Friday, 23 March 2012

Anime Thoughts: Another Episode 10 - Glass Eye

Since it starts with Akazawa having a dream about meeting Kouichi, and memory alteration would probably happen if someone's met the extra previously...

I dunno, that seems a bit too obvious.

Summary
The class arrives at the lodge at the foot of Mt. Yomiyama. Mochizuki has fixed the tape and our investigators listen to the rest. At the foot of the mountain Matsunaga got into a fight with a classmate and accidentally killed him. The latter’s absence went unnoticed that night, and when Matsunaga went back into the forest in the morning his body had vanished. When he asked his classmates about the other boy they had no idea who he was talking about, and as he makes the recording he’s sure he’ll soon forget too. No one died afterwards, and what happened is clear – that boy was the extra student. Killing him is what stopped the curse.

During dinner Akazawa stands and asks to say a few words. She apologizes for her ineptitude as head of countermeasures, declares that Mei is to blame for what happened since she didn’t avoid contact with Kouichi, and demands that she apologize. Kouichi, Teshigawara, and Mochizuki stand up for her but she relents and does so anyway. In the process Teshigawara almost lets slip how to stop the curse and an asthmatic classmate has an attack. His inhaler is empty and the phones are down, so Chibiki takes him to the hospital.

Kouichi shows Mei the class photo from 1972, which he finally found. She takes off her eyepatch to look at it and asks Kouichi to describe the 1972 Misaki; he describes him as looking blurred. Mei then tells him more about the other Misaki, her recently deceased cousin. The latter was one of twins. When Kirkia’s daughter was still-born Misaki’s parents were having financial trouble and decided to give Kirika one of their daughters. Misaki and Mei weren’t cousins – they were sisters. Mei was not allowed to see her birth mother, but she secretly began spending time with Misaki, who suddenly died this past April, before Kouichi joined the class, becoming the first victim of the curse. Mei didn’t tell anyone because she was unwilling to admit it had happened. That’s one reason she says Kouichi isn’t the extra student.

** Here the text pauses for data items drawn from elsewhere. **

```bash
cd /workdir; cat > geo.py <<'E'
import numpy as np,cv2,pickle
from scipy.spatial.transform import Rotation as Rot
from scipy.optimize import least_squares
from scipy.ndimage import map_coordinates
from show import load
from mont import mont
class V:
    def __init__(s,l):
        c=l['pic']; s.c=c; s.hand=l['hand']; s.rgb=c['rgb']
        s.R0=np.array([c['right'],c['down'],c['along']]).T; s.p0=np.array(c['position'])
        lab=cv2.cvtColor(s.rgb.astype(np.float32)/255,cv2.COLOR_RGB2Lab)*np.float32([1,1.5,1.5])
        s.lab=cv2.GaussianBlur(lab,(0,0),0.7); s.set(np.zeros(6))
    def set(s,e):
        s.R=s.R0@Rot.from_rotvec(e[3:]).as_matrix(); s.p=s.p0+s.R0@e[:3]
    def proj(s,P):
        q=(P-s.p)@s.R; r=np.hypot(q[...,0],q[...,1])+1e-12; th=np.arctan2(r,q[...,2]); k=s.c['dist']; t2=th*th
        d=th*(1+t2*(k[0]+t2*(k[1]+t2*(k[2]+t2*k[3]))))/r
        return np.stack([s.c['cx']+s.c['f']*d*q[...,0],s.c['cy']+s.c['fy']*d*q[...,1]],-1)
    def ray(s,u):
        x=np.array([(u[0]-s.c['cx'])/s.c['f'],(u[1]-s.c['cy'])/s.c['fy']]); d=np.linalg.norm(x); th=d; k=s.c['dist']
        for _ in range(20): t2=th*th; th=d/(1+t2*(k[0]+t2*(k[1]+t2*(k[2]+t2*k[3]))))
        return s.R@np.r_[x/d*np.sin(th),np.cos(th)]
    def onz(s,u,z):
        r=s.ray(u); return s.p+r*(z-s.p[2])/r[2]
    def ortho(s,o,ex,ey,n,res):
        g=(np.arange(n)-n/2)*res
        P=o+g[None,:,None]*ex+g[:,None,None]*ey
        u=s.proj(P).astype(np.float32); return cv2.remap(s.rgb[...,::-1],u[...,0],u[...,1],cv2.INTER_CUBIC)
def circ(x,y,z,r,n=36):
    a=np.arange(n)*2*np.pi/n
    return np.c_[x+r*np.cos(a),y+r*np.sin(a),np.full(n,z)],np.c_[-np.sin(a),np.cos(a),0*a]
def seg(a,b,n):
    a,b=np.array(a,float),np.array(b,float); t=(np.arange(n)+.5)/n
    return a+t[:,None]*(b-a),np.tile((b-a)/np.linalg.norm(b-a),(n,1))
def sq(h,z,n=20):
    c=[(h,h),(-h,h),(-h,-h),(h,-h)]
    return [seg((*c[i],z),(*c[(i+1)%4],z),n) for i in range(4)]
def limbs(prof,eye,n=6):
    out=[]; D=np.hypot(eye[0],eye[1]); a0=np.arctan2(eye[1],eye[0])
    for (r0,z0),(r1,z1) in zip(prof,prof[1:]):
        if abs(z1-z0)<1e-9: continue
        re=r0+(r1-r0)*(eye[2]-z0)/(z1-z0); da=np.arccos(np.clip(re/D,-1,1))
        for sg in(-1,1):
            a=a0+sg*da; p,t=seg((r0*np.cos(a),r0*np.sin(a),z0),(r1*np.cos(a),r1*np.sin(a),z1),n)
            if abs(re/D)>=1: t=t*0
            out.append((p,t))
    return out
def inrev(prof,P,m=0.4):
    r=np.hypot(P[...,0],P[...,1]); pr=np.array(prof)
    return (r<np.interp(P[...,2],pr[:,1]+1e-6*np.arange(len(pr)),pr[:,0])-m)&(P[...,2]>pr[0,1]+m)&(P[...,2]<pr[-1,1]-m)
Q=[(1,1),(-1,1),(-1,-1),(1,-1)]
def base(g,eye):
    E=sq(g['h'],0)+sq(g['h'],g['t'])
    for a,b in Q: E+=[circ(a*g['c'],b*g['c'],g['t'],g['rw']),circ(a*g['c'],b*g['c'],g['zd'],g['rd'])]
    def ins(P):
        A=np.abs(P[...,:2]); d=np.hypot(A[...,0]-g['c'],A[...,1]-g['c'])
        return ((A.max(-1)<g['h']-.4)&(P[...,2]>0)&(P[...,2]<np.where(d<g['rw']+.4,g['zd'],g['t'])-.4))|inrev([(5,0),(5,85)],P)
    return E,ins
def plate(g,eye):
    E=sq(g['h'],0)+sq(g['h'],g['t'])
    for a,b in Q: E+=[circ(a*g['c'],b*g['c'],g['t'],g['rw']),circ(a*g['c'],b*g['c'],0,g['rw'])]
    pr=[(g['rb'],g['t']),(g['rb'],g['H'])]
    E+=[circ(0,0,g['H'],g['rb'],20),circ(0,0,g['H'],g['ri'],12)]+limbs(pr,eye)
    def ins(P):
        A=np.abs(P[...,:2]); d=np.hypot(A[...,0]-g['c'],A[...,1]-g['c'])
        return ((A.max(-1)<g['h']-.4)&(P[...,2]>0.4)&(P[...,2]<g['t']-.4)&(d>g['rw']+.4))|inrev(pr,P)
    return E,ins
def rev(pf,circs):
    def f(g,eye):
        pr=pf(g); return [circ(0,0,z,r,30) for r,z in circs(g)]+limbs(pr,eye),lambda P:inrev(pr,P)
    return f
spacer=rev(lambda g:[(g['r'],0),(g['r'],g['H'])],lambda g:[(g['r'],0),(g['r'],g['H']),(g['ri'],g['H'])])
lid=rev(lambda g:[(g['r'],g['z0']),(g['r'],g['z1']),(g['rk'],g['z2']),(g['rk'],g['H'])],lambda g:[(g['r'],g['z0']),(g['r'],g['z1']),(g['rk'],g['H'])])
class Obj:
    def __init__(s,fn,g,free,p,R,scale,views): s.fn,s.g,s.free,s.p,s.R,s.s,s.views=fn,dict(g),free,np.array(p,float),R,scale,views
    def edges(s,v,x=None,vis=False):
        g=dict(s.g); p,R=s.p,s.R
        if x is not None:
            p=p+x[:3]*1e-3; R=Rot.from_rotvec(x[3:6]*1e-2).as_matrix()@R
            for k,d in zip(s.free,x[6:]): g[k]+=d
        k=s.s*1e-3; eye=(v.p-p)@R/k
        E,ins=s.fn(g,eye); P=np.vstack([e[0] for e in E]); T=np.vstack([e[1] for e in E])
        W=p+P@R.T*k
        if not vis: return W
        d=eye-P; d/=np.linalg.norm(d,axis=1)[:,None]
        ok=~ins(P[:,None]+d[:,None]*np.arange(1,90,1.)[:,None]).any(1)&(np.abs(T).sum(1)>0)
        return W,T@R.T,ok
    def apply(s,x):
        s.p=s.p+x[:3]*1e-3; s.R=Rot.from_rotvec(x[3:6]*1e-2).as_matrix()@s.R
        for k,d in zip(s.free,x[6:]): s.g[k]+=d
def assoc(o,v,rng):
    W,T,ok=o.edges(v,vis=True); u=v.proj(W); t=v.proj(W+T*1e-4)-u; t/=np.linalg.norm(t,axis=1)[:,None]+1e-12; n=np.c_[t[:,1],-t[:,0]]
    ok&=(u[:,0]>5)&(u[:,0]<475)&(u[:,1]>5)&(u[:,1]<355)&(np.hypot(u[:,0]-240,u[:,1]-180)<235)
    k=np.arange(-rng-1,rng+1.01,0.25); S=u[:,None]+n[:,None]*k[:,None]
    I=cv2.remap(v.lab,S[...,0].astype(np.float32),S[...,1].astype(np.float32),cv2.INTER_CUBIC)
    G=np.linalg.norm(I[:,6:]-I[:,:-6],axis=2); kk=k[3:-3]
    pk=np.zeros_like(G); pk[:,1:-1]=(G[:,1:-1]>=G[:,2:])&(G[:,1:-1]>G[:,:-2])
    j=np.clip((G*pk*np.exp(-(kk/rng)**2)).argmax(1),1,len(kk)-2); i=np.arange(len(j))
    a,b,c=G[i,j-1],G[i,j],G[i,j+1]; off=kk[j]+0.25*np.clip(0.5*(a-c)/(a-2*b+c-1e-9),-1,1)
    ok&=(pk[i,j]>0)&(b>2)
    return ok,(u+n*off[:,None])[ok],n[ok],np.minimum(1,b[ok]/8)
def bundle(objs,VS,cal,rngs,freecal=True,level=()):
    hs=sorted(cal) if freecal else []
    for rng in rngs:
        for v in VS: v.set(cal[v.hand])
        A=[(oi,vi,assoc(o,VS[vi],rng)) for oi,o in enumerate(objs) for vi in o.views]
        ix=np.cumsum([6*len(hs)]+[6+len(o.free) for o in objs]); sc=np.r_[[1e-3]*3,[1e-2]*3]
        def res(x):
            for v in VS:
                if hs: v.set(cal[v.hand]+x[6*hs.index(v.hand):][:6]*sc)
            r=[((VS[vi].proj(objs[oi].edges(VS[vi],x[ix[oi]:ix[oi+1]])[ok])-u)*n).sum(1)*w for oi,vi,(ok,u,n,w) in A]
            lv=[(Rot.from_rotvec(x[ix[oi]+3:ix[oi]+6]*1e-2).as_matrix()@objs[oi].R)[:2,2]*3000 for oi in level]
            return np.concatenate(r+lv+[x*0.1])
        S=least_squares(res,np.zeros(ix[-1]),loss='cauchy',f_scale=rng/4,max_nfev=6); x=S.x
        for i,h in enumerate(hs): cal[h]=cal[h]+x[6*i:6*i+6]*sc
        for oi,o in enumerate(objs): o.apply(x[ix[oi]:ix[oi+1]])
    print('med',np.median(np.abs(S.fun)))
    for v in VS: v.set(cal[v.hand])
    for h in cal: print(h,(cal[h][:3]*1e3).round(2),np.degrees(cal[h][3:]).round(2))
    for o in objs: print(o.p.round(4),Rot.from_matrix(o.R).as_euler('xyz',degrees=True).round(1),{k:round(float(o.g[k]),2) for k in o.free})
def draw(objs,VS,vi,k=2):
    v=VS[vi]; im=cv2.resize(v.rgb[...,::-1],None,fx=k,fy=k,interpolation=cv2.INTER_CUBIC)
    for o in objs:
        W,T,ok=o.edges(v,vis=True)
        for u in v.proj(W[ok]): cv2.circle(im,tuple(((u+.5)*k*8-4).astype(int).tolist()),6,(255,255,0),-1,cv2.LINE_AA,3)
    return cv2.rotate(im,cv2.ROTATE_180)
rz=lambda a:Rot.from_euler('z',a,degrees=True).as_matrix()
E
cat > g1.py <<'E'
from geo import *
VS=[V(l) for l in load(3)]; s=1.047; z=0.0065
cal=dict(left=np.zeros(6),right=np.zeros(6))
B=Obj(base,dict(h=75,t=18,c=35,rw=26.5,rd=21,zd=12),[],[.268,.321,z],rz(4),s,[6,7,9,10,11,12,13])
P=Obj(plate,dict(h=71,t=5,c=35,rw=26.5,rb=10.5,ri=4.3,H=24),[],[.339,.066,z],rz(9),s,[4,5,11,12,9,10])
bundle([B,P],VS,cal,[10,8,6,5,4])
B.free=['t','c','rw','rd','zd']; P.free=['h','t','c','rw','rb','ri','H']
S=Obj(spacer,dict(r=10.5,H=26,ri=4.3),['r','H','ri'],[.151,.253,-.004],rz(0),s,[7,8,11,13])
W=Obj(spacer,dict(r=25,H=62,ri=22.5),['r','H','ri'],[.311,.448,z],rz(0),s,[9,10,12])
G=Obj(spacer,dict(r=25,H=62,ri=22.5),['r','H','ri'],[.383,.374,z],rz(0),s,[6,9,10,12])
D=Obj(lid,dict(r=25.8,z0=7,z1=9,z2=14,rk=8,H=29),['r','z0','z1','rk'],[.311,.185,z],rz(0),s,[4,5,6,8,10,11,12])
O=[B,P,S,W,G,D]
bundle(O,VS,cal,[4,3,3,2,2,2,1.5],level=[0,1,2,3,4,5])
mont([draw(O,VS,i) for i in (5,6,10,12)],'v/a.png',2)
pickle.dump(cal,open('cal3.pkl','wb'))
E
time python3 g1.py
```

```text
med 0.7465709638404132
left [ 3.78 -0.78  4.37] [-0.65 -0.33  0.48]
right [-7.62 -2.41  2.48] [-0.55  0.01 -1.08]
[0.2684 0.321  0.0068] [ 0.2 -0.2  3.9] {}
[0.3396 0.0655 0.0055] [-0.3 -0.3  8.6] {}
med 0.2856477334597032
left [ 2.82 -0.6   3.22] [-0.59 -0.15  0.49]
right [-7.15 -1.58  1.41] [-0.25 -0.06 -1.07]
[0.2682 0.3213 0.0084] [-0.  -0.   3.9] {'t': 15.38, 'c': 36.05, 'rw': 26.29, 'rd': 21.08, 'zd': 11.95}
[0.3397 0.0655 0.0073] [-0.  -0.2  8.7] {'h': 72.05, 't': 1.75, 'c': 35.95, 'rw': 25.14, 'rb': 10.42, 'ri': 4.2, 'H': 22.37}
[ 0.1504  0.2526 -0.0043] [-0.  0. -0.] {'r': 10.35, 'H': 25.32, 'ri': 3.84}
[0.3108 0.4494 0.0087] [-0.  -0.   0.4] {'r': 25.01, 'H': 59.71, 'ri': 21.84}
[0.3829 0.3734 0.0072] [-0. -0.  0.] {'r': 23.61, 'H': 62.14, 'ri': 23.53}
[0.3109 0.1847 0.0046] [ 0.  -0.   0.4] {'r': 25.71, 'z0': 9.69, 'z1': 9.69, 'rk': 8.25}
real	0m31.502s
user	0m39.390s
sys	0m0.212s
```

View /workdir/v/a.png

The main reason, however, is her artificial eye. Specifically, by ‘things that should remain unseen’, she means the color of death, and she doesn’t see it in herself or Kouichi. It’s clearest in dead people – she could see it in the 1972 Misaki – but it is also visible in those who are about to die. That’s why she wears an eyepatch, but when Kouichi presses she admits she knows who the extra is. Before she can say who Teshigawara bursts into the room – he says he may have done something horrible….

Thoughts
Now this is more like it. Akazawa’s reaction isn’t excusable, but it is understandable. Everyone is scared and that’s causing them to look for a scapegoat, something or someone they can decisively point to as the reason for everything. Since Akazawa got some nodding heads from her friends when she made her pronouncement she’s clearly not alone in putting the blame on Mei. Not everyone agrees with her conclusion, and as Mei herself asks, what purpose would apologizing serve? It’s not going to undo what’s happened, and, while this may not have been what Mei was getting at, it’s just a way to mask the class’s collective responsibility.

Whether or not what happened was inevitable, as Teshigawara tries to argue, the fact remains that multiple people could have done things differently, Akazawa not the least of them. At least she admits she didn’t perform her job (but, and since I haven’t brought it up yet, what, exactly does the head of countermeasures do anyway?) even if that doesn’t extend to admitting she bears some of the blame. This kind of conflict, dividing the class when they should be working together, with both sides reactions being understandable, is much more interesting than Kouichi blundering around wondering why people keep dying.

Even finally finding out how to stop the curse isn’t without possible tension. Just about any well-adjusted person would balk at the idea of killing someone, even if they’re supposed to be already dead and everyone will forget what happened in due course, and as long as there’s no way to find out who the extra student is, there’s the risk of killing the wrong person, which is definitely murder and not something that’ll be forgotten.

Unfortunately, that got undermined a little thanks to Mei having a way to find out all along, but at least her reasons for holding things back make more sense that any reason offered for why the class didn’t just tell Kouichi what’s going on in the first place. Or maybe I’m just more sympathetic to her because I was similarly reserved at that age. She’d just lost her best (and probably only) friend, and that just sucks, never mind that it may herald a year of watching your classmates die; nobody wants to go through that, especially when they’re already dealing with grief. Nor is seeing dead, or about to be dead, people a particularly welcome ability in that situation; without knowing how to stop the curse it’s only going to freak out the affected people, so it doesn’t do much good by itself. Maybe not airtight reasoning given what’s at stake, and how certain people got blamed, but the former at least is a highly emotional response, and those aren’t always logical.